PRINCIPLES OF TOXICOLOGY

496 EXAMPLE OF RISK ASSESSMENT APPLICATIONS
Other important weight of evidence factors include the potential carcinogenic mechanism or
mechanisms of the chemical of concern. As considered by the USEPA, if the metabolism, toxicokinetics,
and carcinogenic mechanism of action of a chemical are similar in rodents and humans, the
weight of evidence for a carcinogenic effect of the chemical in humans is strengthened. Alternatively,
if data show that the results of animal studies are not relevant to humans, the weight of evidence for a
carcinogenic effect of the chemical in humans is weakened. As discussed above, recent data provide
an indication that rodent inhalation studies may not predict the carcinogenic potential of low-level
antimony trioxide exposure in humans.
The relevance of inhalation tests of high concentrations of particulate chemicals (such as antimony
trioxide) in rats to human exposures has been questioned in recent years. Recent data (Nikula et al.,
1997) indicates that the pattern of accumulation of particles in the rat lung is different from the same
particles in the lung of monkeys. Furthermore, the rat lung shows greater inflammatory response to
the particles than does the lung of the monkey. Because the lung of the monkey is structurally and
functionally much more like the human lung than the rat lung, the recent information suggests that the
relevance of high concentration inhalation studies in rats to humans should be reexamined.

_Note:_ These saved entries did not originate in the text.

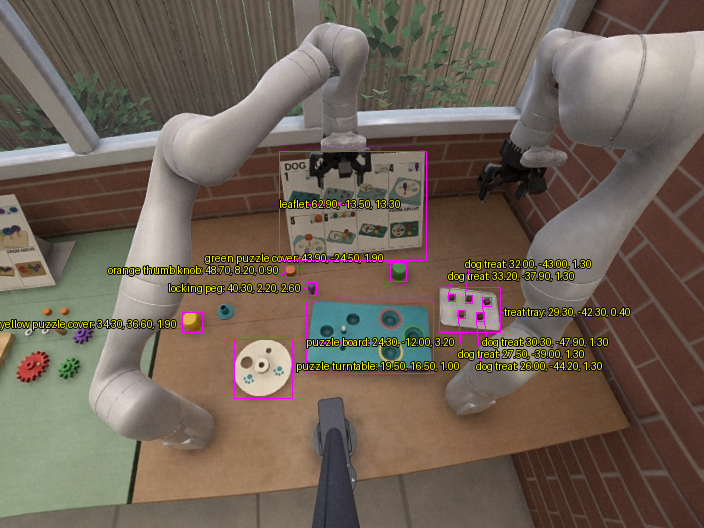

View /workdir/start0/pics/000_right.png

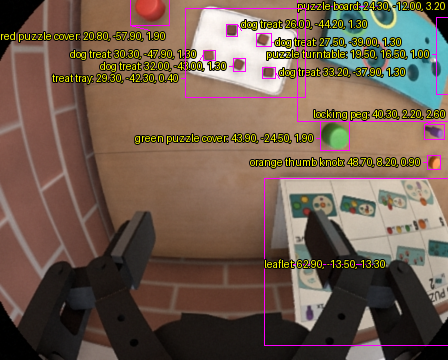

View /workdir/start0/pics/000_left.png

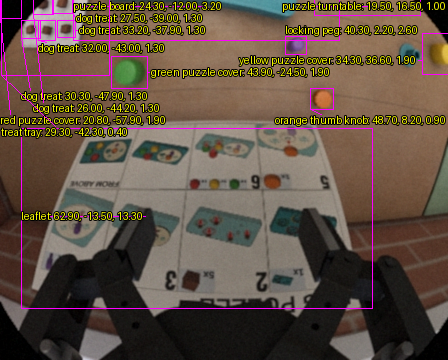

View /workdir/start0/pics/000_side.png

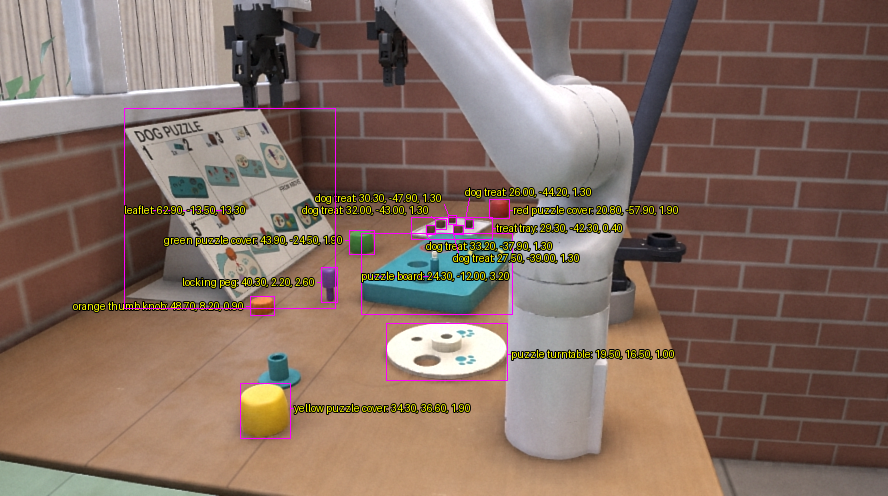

Considered in total, the available evidence does not support a conclusion that inhaled antimony
trioxide is carcinogenic to humans. This conclusion is different from the weight-of-evidence conclusions
reached by IARC in 1989 and the State of California in 1990. However, these agencies did not
have the benefit of important and more recent studies that cast doubt on the carcinogenicity of antimony
trioxide and the relevance of rat inhalation studies of particulates in predicting carcinogenicity in
humans.
Comments
The reassessment of carcinogenicity data demonstrates the need for iteration in risk assessment and
its impact on antimony trioxide. The update of the toxicity assessment of antimony trioxide presented
above suggests that low levels of inhaled antimony trioxide are not carcinogenic to humans.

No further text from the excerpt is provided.